Во внешней политике Ричард менее отца предвозвещал государя нового времени. Он не думал о кропотливом собирании земель, и тут особенно видную роль играло своенравие странствующего рыцаря. Но герой должен был отдать дань духу времени. Да и тут, если б не собственные враги хуже турок, только он мог утвердить Палестину за Европой (во всяком случае, не забудем, что он доставил Англии Кипр — эту первую опору её владычества на Средиземном море). А политика Ричарда относительно империи и папства, как увидим, соответствовала требованиям времени и не лишена глубокого смысла. И ему удалось посадить двух своих племянников на троны Готфрида Бульонского и Карла Великого. То же должно сказать о злополучном пленении героя: тут виноваты более обстоятельства, чем неверный расчет. И если этот плен, так же как и весь поход, довели Англию до анархии, то не должно забывать, что тут герой пострадал от излишней доверчивости. Отправляясь в Палестину, он обязал своих братьев не ездить в Англию три года, а они изменили ему и завели предательские козни в Лондоне; а этим воспользовался другой Иуда, Филипп Французский, также обещавший не нападать на англичан во время его служения «святому делу».

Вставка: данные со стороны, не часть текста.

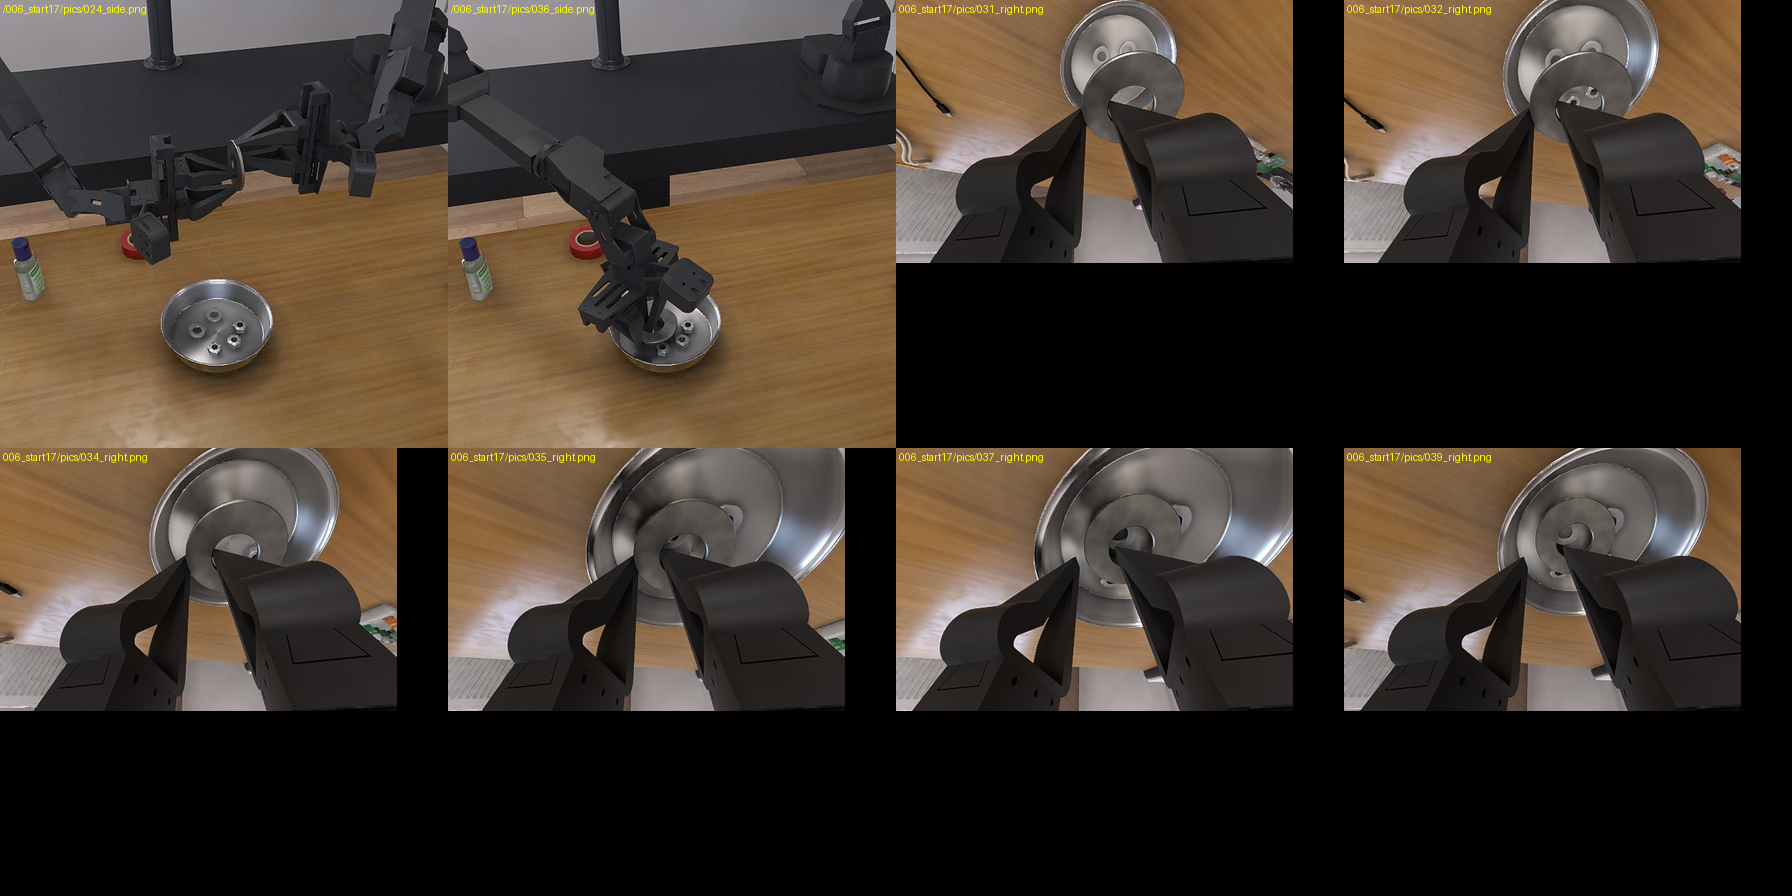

Нельзя отрицать одного: конец царствования Ричарда — явление тяжелое. Тут сосредоточиваются прискорбные пятна на памяти героя. Его финансы при сборе в поход, а потом при его выкупе из плена — работа разбойника и плута, хотя тут больше виноваты сборщики, поживившиеся безбожно. В Палестине поражает ряд жестоких безумств, венчавшихся бойней пленников в Акре, которую напрасно военные историки стараются оправдывать правом войны, как подобное же злодейство Наполеона там же [138] . Недаром же с тех пор стали говорить: «Саладин был хорошим язычником, Ричард — плохим христианином».
138
Здесь речь идет об египетской экспедиции Наполеона Бонапарта (1798–1801) с целью завоевания Египта.
Дышат правдой слова очевидца: «Под конец в короле развилась такая нестерпимая дикость, что все хорошие задатки начала правления отступали перед избытком жесткости. Всякого, кто имел с ним дело, он пронзал своим резким взором и прогонял с грубостями; в его движениях и ужимках сквозила лютость льва, если только не удавалось укрощать его деньгами или денежными обещаниями. Только за столом, в кругу близких, бывал он обходителен, мил, даже забывал на минуту свою резкую раздражительность за шуткой и шалостью. В особенности же алчность одолевала этого, прежде столь щедрого, владыку: ему просто хотелось у всех высосать соки. Можно сказать, что ни один состоятельный человек не мог добиться наследства, если не умел как бы выкупить его у короля».